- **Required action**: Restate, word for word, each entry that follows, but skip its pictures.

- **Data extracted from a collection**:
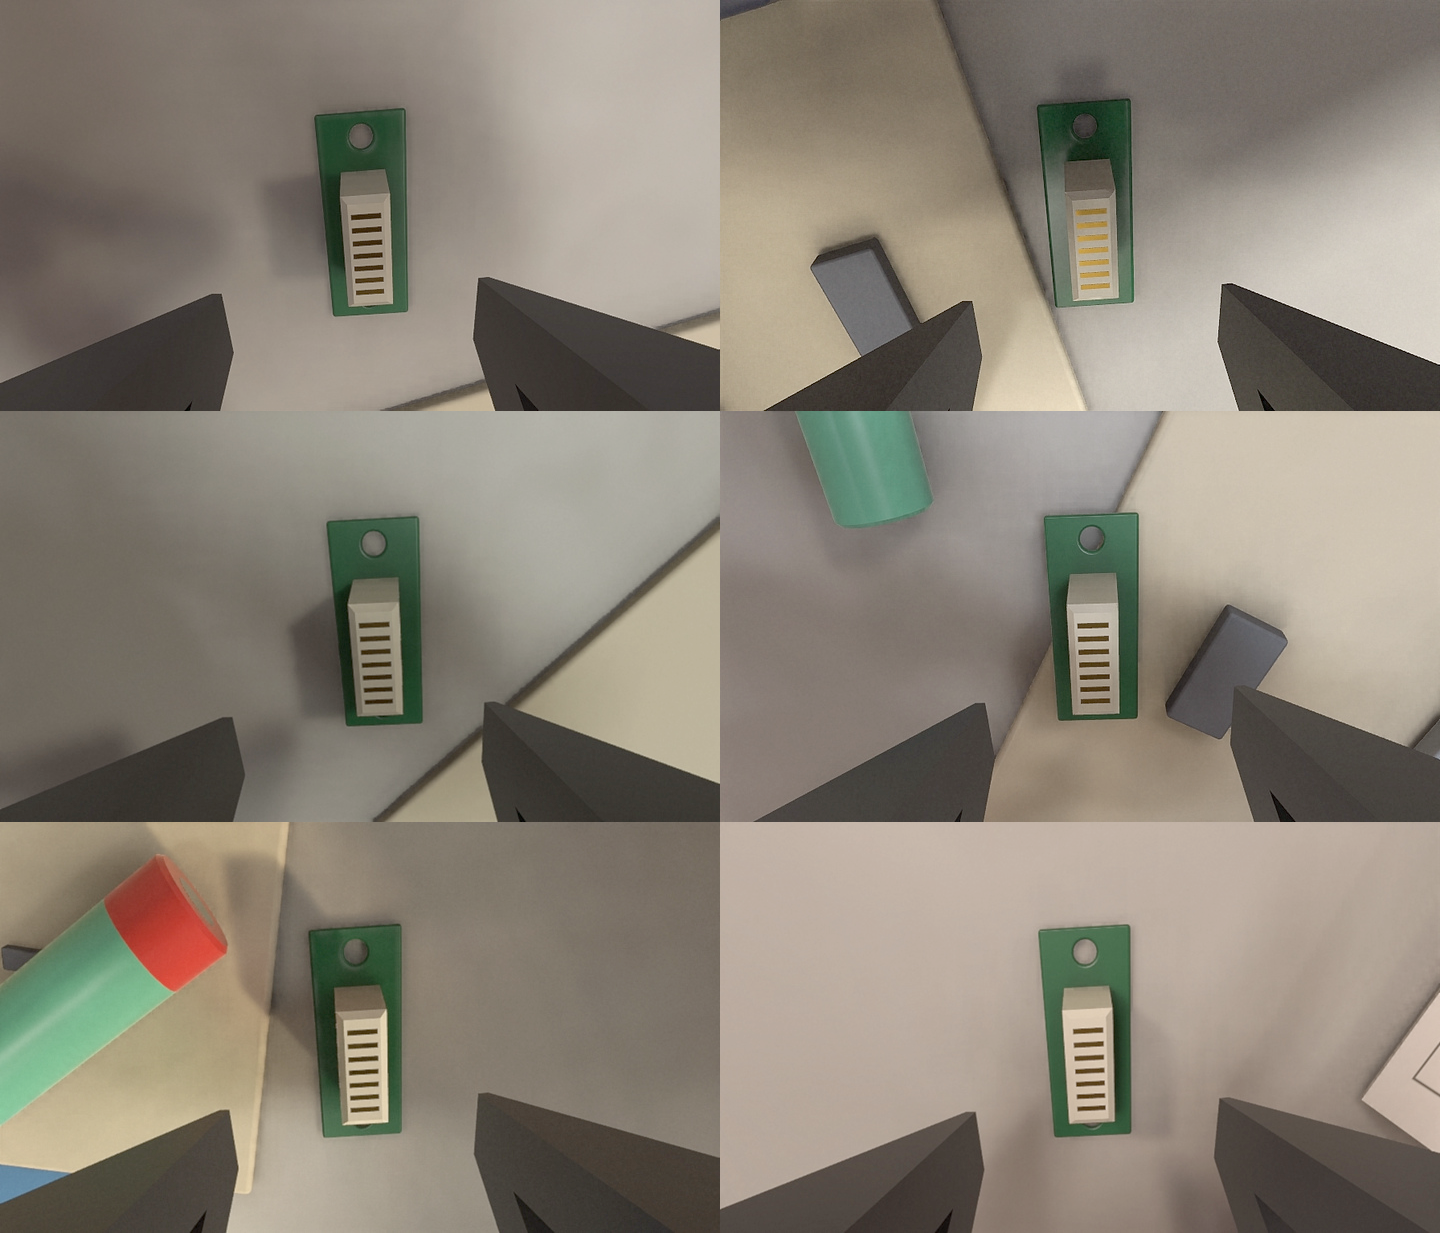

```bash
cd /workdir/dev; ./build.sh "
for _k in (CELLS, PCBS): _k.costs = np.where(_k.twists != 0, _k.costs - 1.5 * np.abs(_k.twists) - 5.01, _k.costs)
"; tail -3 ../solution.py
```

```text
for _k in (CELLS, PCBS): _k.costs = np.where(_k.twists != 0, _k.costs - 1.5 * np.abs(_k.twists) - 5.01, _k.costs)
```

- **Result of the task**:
```bash
cd /workdir/dev; ./build.sh "
for _k in (CELLS, PCBS): _k.costs = np.where(_k.twists != 0, _k.costs - 1.5 * np.abs(_k.twists) - 5.01, _k.costs)
"; tail -3 ../solution.py
```

```text
for _k in (CELLS, PCBS): _k.costs = np.where(_k.twists != 0, _k.costs - 1.5 * np.abs(_k.twists) - 5.01, _k.costs)
```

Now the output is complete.